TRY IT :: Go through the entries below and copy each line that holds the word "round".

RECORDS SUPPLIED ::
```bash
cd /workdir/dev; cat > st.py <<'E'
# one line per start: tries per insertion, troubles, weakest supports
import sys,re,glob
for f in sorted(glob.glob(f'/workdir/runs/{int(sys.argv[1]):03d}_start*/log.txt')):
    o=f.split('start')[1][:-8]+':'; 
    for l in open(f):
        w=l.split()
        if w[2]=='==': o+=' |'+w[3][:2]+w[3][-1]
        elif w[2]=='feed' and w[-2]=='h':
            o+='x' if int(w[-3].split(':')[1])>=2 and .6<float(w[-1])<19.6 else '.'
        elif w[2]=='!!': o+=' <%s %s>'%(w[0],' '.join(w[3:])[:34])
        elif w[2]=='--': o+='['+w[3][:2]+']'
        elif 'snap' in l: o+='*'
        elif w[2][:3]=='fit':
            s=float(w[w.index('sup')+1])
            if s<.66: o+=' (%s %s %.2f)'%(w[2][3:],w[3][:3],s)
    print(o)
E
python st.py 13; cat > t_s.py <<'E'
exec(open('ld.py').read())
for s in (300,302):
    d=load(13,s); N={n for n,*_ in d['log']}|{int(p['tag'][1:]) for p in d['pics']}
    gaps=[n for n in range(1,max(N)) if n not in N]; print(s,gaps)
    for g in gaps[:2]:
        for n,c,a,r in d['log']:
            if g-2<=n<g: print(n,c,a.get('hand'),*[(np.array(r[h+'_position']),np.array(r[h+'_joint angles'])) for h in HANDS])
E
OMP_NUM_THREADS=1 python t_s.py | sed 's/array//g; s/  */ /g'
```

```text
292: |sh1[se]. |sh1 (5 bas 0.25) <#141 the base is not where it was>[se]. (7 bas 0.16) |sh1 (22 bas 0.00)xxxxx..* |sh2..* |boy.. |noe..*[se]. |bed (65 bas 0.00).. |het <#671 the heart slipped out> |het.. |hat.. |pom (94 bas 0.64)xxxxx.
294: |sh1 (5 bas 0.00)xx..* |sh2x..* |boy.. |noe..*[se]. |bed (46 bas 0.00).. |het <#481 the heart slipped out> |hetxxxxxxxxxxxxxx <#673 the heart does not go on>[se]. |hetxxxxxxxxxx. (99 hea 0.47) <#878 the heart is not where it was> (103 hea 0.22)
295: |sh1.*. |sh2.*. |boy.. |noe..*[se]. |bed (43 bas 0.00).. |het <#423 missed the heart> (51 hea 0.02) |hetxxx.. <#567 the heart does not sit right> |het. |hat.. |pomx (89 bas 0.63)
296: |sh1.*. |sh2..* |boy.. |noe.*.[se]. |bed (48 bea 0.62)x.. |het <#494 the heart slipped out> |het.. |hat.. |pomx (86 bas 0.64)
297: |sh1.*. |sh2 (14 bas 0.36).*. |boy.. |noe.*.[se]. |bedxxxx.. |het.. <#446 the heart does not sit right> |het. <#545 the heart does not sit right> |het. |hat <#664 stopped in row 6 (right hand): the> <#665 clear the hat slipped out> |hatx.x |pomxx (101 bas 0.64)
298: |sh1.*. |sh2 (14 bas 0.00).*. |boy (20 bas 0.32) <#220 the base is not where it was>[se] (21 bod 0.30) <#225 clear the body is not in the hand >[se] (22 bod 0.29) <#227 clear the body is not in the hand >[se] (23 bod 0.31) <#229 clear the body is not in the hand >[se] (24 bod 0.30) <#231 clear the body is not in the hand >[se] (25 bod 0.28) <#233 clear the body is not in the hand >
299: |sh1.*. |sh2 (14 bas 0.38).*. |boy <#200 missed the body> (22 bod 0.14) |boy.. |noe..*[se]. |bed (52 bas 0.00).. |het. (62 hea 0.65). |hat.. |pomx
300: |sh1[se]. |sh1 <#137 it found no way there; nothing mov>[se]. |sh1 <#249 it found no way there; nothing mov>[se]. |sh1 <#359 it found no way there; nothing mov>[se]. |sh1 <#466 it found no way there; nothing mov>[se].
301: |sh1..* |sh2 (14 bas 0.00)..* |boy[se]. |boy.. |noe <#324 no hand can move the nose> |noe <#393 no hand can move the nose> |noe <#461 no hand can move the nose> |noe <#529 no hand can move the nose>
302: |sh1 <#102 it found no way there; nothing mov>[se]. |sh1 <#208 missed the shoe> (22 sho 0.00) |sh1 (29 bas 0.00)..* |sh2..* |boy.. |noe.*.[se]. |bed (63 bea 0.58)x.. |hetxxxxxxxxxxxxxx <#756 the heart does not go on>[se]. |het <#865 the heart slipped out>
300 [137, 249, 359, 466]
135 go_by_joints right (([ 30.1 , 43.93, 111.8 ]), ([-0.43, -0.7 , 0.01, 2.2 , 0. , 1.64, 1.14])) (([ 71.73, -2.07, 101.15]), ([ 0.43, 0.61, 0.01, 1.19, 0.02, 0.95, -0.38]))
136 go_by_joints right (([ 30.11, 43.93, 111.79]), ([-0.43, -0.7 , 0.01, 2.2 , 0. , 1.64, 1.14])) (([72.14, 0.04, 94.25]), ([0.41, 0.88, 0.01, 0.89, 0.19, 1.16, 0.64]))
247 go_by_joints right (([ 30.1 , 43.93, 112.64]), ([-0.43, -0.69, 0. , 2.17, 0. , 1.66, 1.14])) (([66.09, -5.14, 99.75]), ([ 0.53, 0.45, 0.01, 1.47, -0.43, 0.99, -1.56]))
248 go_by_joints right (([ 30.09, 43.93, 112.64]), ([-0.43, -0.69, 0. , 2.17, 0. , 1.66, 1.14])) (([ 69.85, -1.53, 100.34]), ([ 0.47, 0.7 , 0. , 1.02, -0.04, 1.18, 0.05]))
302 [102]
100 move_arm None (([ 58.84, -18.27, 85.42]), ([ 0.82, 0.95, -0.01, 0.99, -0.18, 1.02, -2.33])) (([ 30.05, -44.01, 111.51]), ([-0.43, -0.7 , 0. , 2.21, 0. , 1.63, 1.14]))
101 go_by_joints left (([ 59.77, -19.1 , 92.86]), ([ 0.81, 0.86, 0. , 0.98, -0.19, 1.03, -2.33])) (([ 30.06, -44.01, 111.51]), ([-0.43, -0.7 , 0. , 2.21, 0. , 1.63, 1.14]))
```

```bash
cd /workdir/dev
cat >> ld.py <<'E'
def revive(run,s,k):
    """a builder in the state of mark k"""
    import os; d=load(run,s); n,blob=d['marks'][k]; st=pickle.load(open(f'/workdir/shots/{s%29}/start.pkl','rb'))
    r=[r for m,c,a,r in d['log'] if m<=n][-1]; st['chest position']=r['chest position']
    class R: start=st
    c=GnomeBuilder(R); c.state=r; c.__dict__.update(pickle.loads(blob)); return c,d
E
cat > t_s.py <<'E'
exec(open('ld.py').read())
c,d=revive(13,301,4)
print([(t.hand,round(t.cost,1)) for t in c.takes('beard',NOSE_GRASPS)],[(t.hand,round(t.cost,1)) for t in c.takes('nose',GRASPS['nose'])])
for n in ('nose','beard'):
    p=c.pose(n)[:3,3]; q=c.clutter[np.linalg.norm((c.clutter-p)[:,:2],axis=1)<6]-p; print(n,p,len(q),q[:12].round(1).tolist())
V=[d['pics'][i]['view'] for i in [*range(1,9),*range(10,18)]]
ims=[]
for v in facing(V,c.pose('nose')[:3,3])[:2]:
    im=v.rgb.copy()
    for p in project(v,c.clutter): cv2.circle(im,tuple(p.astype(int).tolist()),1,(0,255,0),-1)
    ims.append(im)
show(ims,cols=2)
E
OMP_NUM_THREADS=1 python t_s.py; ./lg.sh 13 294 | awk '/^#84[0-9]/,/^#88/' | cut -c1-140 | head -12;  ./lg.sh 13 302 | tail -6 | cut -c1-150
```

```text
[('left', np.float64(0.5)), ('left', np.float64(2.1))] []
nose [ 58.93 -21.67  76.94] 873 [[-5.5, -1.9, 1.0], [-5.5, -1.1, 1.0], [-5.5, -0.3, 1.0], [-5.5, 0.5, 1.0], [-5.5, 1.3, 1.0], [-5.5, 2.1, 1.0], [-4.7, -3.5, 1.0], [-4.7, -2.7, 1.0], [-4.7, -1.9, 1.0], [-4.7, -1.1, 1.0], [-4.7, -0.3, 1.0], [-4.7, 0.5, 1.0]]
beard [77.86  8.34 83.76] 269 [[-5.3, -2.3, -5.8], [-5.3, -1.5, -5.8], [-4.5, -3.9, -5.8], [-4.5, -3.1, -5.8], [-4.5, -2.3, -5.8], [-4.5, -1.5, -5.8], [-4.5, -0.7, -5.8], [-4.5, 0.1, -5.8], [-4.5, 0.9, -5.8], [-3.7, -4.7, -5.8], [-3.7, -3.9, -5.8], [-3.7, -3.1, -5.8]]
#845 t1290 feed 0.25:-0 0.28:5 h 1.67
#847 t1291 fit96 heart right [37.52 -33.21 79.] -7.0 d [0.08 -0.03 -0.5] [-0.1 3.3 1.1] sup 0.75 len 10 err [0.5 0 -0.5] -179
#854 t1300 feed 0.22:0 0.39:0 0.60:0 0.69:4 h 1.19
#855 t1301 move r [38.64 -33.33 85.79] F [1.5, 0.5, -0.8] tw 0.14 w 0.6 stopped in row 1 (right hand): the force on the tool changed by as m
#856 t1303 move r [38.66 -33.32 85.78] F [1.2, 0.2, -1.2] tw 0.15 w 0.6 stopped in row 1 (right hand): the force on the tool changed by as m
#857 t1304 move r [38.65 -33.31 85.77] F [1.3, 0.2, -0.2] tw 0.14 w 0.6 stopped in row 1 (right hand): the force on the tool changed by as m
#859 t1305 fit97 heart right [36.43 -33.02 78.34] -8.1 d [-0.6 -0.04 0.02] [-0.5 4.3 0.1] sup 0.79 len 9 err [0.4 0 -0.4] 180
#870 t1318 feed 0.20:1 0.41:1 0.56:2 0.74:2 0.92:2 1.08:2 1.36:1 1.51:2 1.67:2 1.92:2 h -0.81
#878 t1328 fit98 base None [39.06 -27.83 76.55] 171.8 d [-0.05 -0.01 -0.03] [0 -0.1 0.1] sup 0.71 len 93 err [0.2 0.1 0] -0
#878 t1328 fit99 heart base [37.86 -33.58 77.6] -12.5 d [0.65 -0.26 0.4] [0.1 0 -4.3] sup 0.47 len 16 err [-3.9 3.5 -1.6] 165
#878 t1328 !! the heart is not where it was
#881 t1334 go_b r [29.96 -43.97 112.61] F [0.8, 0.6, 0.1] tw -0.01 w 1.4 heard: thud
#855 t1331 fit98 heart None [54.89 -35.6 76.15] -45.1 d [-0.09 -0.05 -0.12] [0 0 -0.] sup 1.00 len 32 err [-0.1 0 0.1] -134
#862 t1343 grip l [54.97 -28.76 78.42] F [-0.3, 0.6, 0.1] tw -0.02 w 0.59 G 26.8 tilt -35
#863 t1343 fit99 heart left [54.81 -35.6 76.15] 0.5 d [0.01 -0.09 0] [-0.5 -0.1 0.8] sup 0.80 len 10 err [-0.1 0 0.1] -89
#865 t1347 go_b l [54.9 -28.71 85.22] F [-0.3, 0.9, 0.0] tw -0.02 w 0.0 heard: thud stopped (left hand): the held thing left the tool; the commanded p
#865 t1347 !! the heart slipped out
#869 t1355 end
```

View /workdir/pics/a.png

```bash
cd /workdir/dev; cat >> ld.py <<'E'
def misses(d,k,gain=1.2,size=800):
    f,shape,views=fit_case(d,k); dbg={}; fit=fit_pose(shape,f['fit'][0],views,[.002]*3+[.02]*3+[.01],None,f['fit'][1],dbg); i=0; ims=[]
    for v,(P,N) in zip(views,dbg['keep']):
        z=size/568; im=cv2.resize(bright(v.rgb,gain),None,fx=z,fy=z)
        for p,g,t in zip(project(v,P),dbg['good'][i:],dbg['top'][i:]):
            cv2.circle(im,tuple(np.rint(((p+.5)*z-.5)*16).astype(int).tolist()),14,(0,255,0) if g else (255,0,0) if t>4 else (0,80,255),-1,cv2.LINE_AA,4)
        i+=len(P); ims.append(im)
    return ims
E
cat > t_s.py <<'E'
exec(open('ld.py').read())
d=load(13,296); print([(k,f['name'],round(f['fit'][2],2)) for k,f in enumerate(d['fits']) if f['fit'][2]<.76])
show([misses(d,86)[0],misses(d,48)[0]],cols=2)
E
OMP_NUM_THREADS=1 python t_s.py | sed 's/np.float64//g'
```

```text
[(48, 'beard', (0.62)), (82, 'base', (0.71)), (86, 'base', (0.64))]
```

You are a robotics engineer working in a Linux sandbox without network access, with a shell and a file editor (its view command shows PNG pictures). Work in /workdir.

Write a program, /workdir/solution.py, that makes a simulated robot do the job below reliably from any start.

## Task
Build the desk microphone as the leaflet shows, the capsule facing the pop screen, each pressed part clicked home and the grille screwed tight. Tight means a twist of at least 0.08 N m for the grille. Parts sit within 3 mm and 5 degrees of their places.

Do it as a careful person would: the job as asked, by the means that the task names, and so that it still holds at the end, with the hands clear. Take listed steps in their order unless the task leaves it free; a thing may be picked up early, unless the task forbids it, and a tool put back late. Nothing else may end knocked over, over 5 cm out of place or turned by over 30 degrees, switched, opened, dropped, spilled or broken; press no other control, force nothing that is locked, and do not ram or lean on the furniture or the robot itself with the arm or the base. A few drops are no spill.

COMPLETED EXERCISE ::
print([(t.hand,round(t.cost,1)) for t in c.takes('beard',NOSE_GRASPS)],[(t.hand,round(t.cost,1)) for t in c.takes('nose',GRASPS['nose'])])
    p=c.pose(n)[:3,3]; q=c.clutter[np.linalg.norm((c.clutter-p)[:,:2],axis=1)<6]-p; print(n,p,len(q),q[:12].round(1).tolist())
d=load(13,296); print([(k,f['name'],round(f['fit'][2],2)) for k,f in enumerate(d['fits']) if f['fit'][2]<.76])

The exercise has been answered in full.